When a short-term person shares Christ with a countryside Mongolian he does what most westerners do—he starts with Jesus. The problem is that many countryside Mongols interpret what you say about Jesus through their pre-existing worldview of Buddhism or Shamanism. That means they think of Jesus as another Buddha, or as a spirit to be appeased. Once he gets that in his head it’s hard to get him to think of Jesus biblically because he has no understanding of Jesus from a biblical framework. He can only relate Jesus to what he already knows. Sadly, the short-term person doesn’t always have the tools to recognize this difficulty and on they go talking about Jesus from their view without understanding that the hearer is thinking of something completely different, and even foreign to the Gospel.
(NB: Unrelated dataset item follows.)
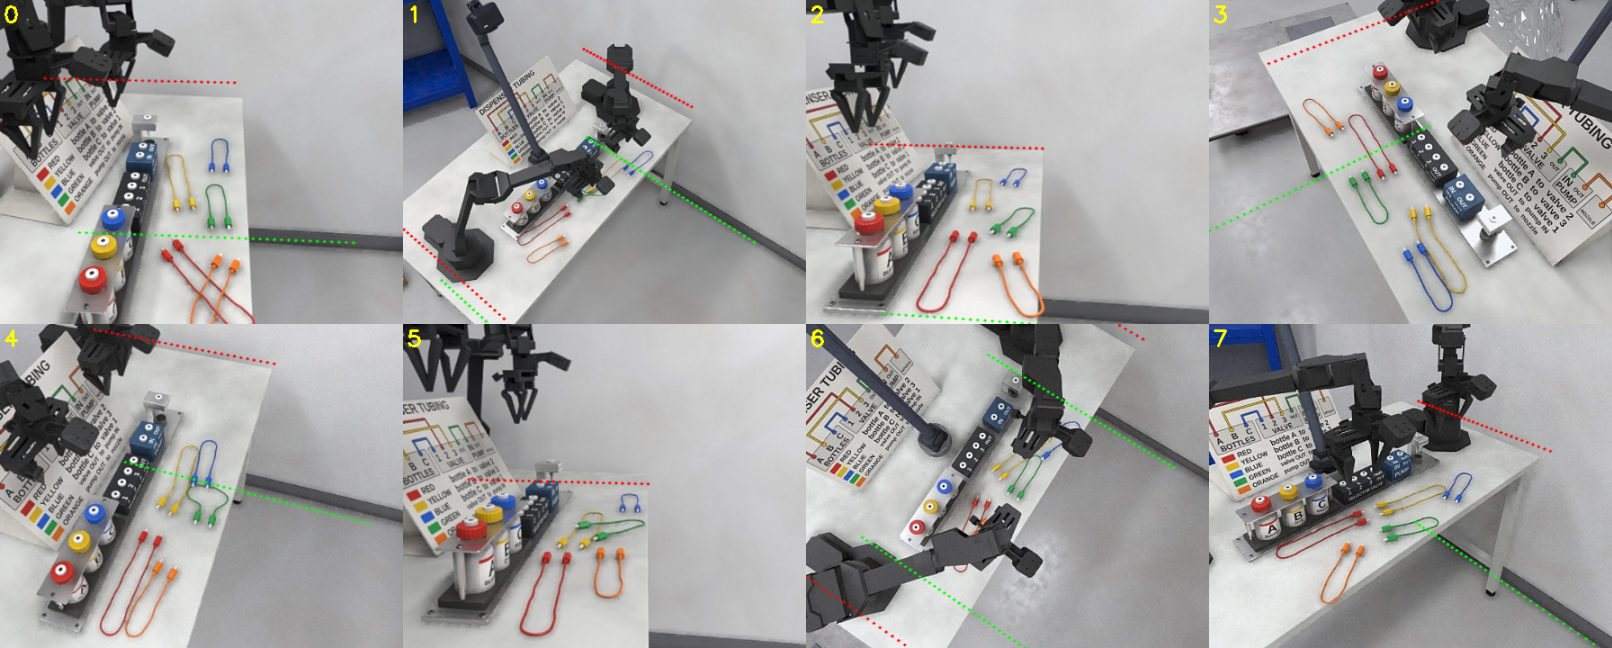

Your missionary, on the other hand, knows that he can’t always start with Jesus, that he has to start with something else, like Genesis, and carefully unpack the Bible’s story over time to give his Mongolian friend a proper context to understand and interpret who Jesus really is. Most of the time a short-termer can’t do that. He doesn’t have the training, experience, or cultural awareness like the missionary does, who spends years trying to reach his host culture.

This doesn’t mean you should not send short-term teams. But it does mean that your missionary on the field will need to, for a lack of a better term, hand-hold his visitors through the process, which can be a challenge. Sometimes he will feel like he needs to do clean-up after such an encounter. This can make the missionary’s task more difficult. Don’t get me wrong, short-term teams can accomplish a lot for the Gospel, but follow your missionary’s lead when you’re determining who to send, and what kind of projects your team will do when they get to their host country. You want your teams to not only have a positive and vision-inducing experience, but you want them to add effectiveness to your missionary’s projects and outreach.

Conclusion

There you go. Five things your missionary wants you to know. There are many other things he wants you to know as well. But these are five big ones. As you think through your church’s missions strategy, call upon your missionary to advise and consult. You will find that he not only knows how to reach his target country, he may also be able to help you understand certain things that can make your church’s mission vision more realistic and effective for Christ.